Los recuerdos de la protagonista, los silencios familiares que pretende completar, la casa, el jardín, el aguacate, los amigos, la juventud de los padres. El intento de viajar a Montevideo, como si se pudiera viajar al pasado para hablar con los muertos y que nos cuenten una vez más las historias que ya nadie nos cuenta

3/12/2018 - 

VALÈNCIA. Fui en busca del libro por el premio, porque aún quedan galardones que merecen nuestro respeto y editoriales capaces de ofrecernos lo mejor. Recordaba vagamente el título y el argumento, un sintagma escuchado a lo largo de la mañana y, de nuevo, ese espacio mítico del Uruguay. Esas pistas me habrían de llevar hacia ese nombre: María Tena, la escritora madrileña que había pasado su infancia entre Dublín y Montevideo, circunstancia enigmática, y de la cual no había leído nada.

Abrí el libro en el coche y entre los epígrafes, junto a John Updike y Virginia Woolf, aparecía una sentencia de Antonio Machado que era tan bella y tan sencilla que sonaba incontestable: “solo recuerdo la emoción de las cosas”. Y en la portada, una mujer de ojos grandes miraba al lector de costado, con una mueca que a primera vista parecía una sonrisa, pero que en realidad no lo era. Collar de perlas. Vestido de damasco. Melena rubia. A la izquierda un hombre con los ojos cerrados. Tras ella, a la derecha, otro hombre con la mano apoyada en el mentón, observando divertido la escena, camisa blanca, pajarita y aire antiguo.
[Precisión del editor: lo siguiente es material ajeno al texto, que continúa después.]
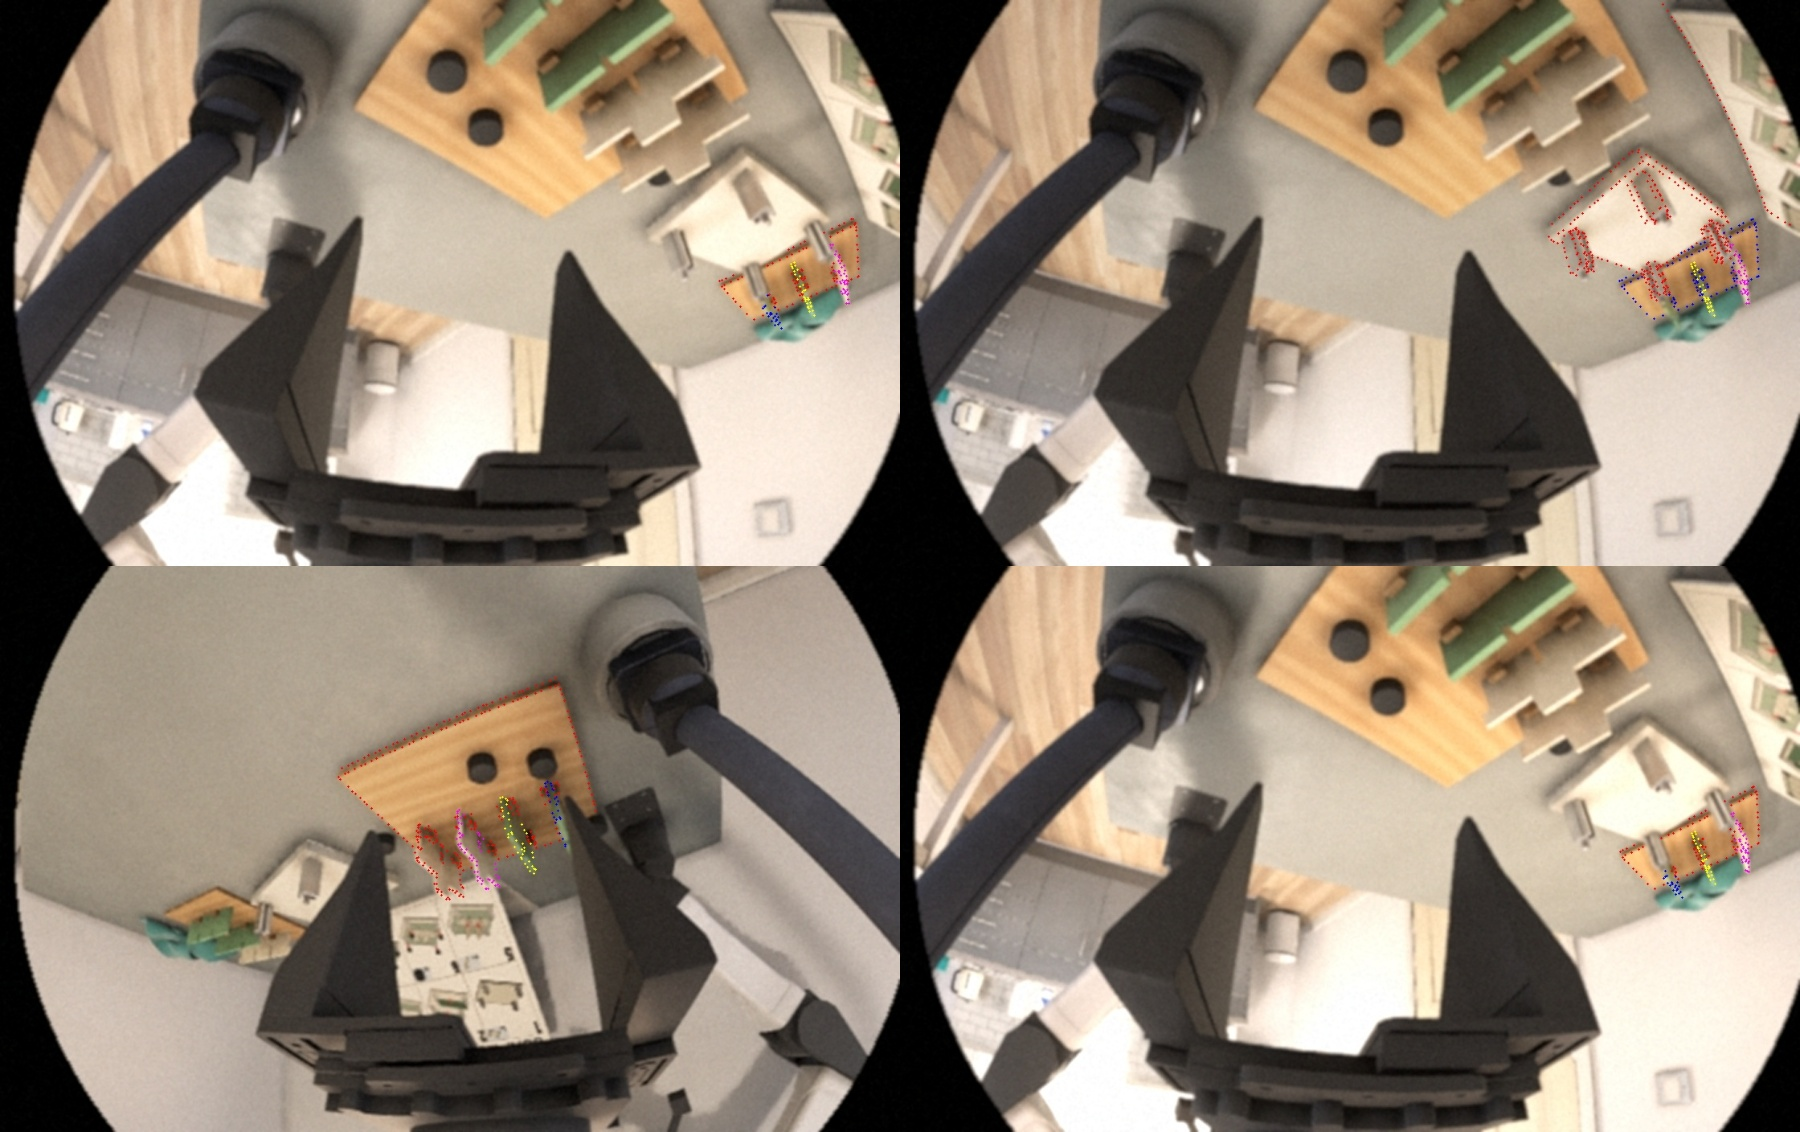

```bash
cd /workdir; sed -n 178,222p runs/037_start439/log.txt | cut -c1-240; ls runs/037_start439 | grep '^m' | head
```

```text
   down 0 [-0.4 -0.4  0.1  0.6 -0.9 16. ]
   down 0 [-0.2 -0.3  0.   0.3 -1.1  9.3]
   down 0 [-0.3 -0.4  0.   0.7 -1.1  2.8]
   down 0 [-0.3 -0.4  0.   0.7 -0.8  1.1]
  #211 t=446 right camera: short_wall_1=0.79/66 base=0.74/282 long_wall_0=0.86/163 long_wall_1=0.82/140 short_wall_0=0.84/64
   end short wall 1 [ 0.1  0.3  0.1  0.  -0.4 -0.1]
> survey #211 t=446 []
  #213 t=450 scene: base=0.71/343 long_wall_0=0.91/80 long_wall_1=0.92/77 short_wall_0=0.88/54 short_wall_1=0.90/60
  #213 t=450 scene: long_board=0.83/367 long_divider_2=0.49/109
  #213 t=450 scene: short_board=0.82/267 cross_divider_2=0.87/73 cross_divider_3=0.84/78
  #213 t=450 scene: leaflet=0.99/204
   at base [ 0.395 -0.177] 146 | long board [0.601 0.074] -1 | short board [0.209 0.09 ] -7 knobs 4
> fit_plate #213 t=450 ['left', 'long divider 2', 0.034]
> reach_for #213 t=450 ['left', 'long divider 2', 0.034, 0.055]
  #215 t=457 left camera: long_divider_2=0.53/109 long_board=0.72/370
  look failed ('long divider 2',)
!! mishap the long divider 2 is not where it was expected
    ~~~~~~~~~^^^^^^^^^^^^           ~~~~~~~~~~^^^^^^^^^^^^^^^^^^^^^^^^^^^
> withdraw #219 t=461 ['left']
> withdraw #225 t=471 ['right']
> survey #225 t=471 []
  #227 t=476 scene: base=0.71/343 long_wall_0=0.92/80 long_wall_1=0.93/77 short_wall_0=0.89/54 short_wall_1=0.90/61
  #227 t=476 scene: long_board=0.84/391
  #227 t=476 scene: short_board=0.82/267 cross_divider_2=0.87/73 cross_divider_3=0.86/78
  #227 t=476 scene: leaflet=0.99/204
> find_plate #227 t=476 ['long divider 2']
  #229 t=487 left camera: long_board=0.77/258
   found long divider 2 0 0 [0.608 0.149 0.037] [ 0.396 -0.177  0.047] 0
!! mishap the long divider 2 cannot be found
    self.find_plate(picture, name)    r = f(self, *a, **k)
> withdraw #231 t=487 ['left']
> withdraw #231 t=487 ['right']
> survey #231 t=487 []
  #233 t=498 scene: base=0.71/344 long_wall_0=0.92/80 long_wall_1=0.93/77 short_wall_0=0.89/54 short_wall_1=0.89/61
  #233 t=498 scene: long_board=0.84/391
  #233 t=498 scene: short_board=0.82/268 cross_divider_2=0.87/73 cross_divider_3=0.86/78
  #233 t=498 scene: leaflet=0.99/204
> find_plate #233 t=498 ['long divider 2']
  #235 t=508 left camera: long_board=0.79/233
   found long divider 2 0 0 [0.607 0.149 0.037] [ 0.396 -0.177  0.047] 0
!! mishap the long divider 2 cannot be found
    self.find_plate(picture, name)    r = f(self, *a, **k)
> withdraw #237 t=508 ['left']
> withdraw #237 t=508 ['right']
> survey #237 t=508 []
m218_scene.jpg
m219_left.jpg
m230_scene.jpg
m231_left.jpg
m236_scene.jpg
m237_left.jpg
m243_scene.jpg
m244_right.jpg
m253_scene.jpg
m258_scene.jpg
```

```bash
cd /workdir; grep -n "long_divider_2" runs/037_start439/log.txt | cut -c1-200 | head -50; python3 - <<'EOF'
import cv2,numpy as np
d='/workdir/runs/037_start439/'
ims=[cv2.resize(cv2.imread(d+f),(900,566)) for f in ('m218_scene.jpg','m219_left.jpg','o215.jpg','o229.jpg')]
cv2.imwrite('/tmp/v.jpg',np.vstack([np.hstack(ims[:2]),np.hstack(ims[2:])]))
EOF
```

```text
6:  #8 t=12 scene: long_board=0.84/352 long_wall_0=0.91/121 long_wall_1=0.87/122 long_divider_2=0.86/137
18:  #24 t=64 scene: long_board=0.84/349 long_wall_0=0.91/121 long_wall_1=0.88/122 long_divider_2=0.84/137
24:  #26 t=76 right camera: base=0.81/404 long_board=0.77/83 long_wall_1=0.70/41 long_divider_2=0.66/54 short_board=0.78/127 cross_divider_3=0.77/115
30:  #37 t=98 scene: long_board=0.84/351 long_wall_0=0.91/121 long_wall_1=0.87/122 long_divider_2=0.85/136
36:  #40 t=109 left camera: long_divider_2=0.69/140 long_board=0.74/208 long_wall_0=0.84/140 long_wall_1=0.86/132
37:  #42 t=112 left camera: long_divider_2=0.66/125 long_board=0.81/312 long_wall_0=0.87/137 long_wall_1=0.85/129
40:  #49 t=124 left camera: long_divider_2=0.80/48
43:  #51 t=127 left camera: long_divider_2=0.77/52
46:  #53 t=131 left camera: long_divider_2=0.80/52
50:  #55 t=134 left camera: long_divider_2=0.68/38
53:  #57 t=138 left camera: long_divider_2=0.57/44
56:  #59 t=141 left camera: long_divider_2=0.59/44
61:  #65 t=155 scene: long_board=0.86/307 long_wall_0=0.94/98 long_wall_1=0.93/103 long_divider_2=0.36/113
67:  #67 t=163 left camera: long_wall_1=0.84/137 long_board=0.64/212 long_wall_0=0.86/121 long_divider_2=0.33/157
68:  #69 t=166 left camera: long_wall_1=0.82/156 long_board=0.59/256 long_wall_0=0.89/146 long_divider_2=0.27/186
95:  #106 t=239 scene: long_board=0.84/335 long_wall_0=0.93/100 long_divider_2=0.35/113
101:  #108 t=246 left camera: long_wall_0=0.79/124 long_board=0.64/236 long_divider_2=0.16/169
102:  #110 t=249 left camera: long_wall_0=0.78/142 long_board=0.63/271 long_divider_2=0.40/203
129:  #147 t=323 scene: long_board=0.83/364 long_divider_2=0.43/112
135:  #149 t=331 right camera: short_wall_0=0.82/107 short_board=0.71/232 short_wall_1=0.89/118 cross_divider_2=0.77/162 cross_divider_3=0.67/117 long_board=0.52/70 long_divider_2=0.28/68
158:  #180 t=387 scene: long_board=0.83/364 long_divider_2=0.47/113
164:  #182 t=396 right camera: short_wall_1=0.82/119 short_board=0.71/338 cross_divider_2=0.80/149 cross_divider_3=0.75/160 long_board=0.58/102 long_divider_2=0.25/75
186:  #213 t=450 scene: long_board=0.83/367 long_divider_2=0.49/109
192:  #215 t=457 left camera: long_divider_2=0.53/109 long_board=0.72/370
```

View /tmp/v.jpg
Pasé la página antes de arrancar y de marcharme a casa, por fin, ese viernes. Y en el capítulo 0, construido tan solo con cinco líneas, el misterio se agrandaba: “Yo vengo de un lugar de donde siempre había que irse. Teníamos la maleta en la escalera, al lado de la puerta o al fondo del armario. Y aunque no la viésemos, sabíamos que siempre estaba ahí, lista para emprender la marcha”.  Suficiente. Hay promesas que, en ocasiones, se cumplen.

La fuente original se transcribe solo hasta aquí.